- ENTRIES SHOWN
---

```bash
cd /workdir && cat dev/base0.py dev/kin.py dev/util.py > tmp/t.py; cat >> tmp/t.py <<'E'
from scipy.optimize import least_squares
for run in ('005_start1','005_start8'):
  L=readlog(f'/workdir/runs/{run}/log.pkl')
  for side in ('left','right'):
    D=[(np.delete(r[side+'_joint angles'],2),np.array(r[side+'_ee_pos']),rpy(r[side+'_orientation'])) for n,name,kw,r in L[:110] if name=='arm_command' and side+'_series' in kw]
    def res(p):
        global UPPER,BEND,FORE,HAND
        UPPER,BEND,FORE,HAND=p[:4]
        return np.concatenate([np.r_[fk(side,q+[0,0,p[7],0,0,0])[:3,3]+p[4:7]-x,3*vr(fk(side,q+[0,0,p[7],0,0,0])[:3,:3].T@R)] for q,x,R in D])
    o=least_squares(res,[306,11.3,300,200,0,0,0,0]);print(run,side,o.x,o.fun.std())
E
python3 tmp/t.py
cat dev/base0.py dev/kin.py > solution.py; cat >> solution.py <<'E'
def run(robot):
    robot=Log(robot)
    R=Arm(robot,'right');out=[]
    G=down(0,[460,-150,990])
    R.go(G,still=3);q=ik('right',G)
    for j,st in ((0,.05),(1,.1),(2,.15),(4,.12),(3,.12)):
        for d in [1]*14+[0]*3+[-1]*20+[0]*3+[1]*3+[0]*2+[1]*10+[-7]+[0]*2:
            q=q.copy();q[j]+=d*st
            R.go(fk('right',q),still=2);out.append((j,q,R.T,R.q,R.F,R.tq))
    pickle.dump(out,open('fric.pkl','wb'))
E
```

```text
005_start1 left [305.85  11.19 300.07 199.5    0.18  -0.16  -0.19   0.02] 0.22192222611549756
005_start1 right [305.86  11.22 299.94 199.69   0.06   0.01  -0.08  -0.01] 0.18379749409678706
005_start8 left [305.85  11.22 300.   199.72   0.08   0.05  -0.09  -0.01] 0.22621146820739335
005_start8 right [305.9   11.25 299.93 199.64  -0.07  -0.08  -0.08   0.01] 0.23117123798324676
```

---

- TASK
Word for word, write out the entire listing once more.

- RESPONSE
```bash
cd /workdir && cat dev/base0.py dev/kin.py dev/util.py > tmp/t.py; cat >> tmp/t.py <<'E'
from scipy.optimize import least_squares
for run in ('005_start1','005_start8'):
  L=readlog(f'/workdir/runs/{run}/log.pkl')
  for side in ('left','right'):
    D=[(np.delete(r[side+'_joint angles'],2),np.array(r[side+'_ee_pos']),rpy(r[side+'_orientation'])) for n,name,kw,r in L[:110] if name=='arm_command' and side+'_series' in kw]
    def res(p):
        global UPPER,BEND,FORE,HAND
        UPPER,BEND,FORE,HAND=p[:4]
        return np.concatenate([np.r_[fk(side,q+[0,0,p[7],0,0,0])[:3,3]+p[4:7]-x,3*vr(fk(side,q+[0,0,p[7],0,0,0])[:3,:3].T@R)] for q,x,R in D])
    o=least_squares(res,[306,11.3,300,200,0,0,0,0]);print(run,side,o.x,o.fun.std())
E
python3 tmp/t.py
cat dev/base0.py dev/kin.py > solution.py; cat >> solution.py <<'E'
def run(robot):
    robot=Log(robot)
    R=Arm(robot,'right');out=[]
    G=down(0,[460,-150,990])
    R.go(G,still=3);q=ik('right',G)
    for j,st in ((0,.05),(1,.1),(2,.15),(4,.12),(3,.12)):
        for d in [1]*14+[0]*3+[-1]*20+[0]*3+[1]*3+[0]*2+[1]*10+[-7]+[0]*2:
            q=q.copy();q[j]+=d*st
            R.go(fk('right',q),still=2);out.append((j,q,R.T,R.q,R.F,R.tq))
    pickle.dump(out,open('fric.pkl','wb'))
E
```

```text
005_start1 left [305.85  11.19 300.07 199.5    0.18  -0.16  -0.19   0.02] 0.22192222611549756
005_start1 right [305.86  11.22 299.94 199.69   0.06   0.01  -0.08  -0.01] 0.18379749409678706
005_start8 left [305.85  11.22 300.   199.72   0.08   0.05  -0.09  -0.01] 0.22621146820739335
005_start8 right [305.9   11.25 299.93 199.64  -0.07  -0.08  -0.08   0.01] 0.23117123798324676
```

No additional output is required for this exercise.